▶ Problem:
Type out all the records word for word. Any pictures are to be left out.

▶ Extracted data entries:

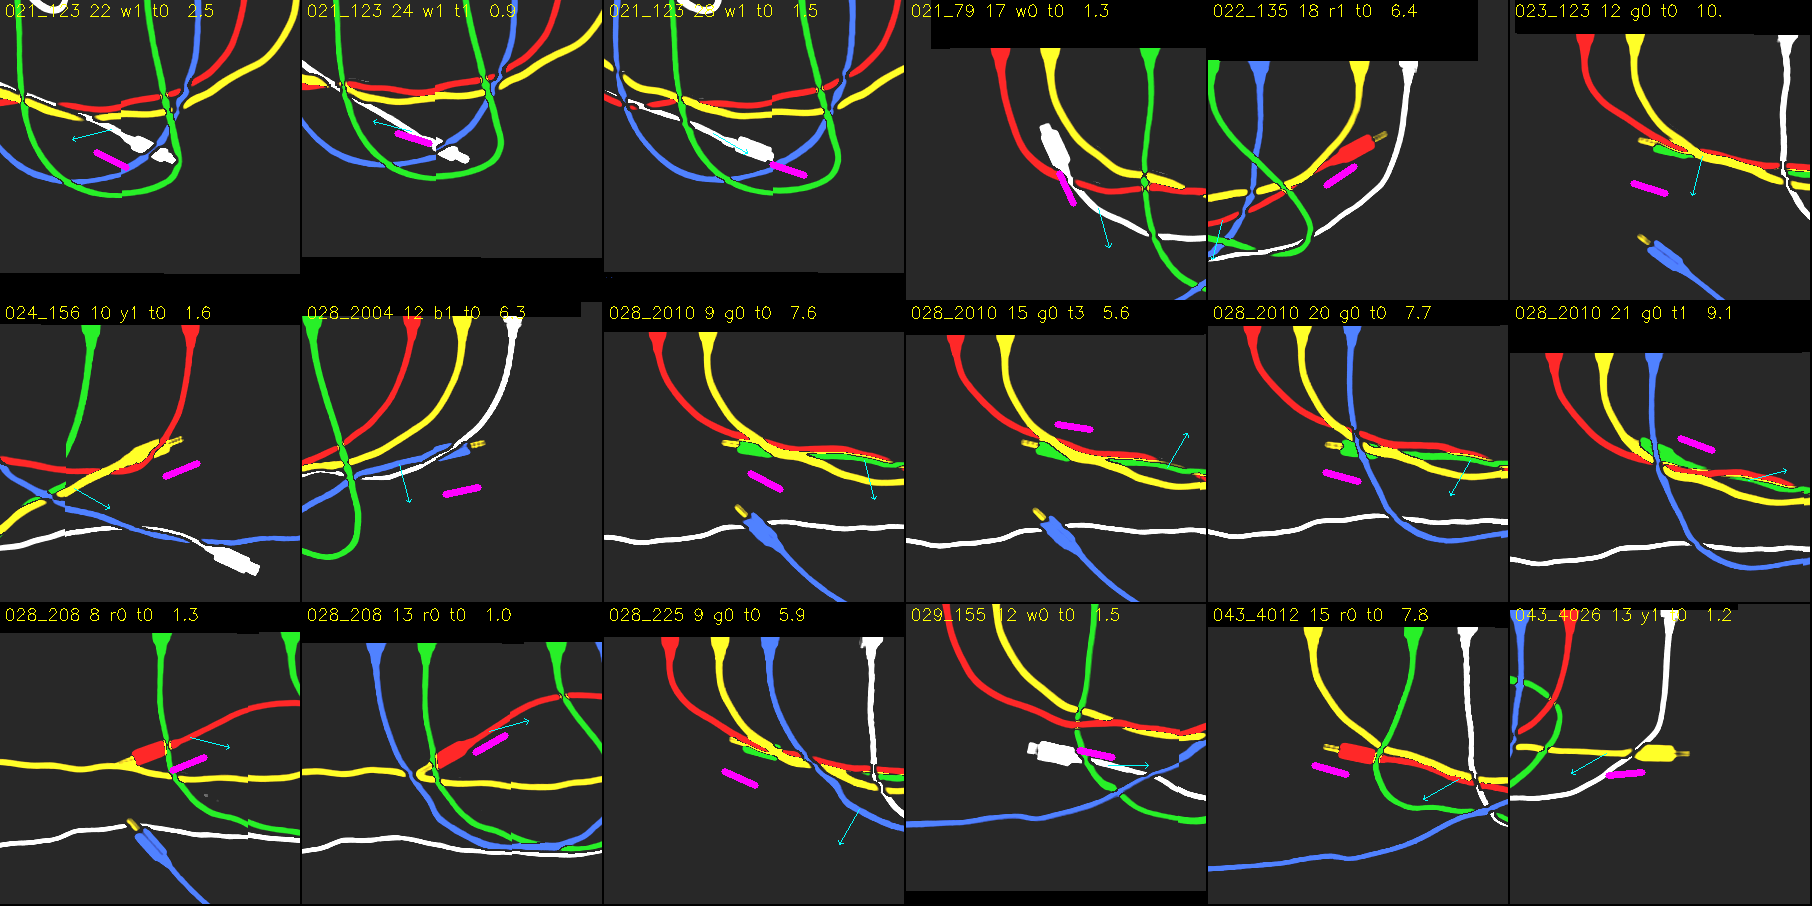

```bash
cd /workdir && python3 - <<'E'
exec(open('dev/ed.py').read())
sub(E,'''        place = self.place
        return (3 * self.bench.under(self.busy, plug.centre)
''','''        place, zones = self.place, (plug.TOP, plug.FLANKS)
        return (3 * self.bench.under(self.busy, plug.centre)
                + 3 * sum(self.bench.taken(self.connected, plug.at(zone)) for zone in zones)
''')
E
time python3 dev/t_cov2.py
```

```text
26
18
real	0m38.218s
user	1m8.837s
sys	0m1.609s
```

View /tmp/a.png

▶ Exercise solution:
```bash
cd /workdir && python3 - <<'E'
exec(open('dev/ed.py').read())
sub(E,'''        place = self.place
        return (3 * self.bench.under(self.busy, plug.centre)
''','''        place, zones = self.place, (plug.TOP, plug.FLANKS)
        return (3 * self.bench.under(self.busy, plug.centre)
                + 3 * sum(self.bench.taken(self.connected, plug.at(zone)) for zone in zones)
''')
E
time python3 dev/t_cov2.py
```

```text
26
18
real	0m38.218s
user	1m8.837s
sys	0m1.609s
```

View /tmp/a.png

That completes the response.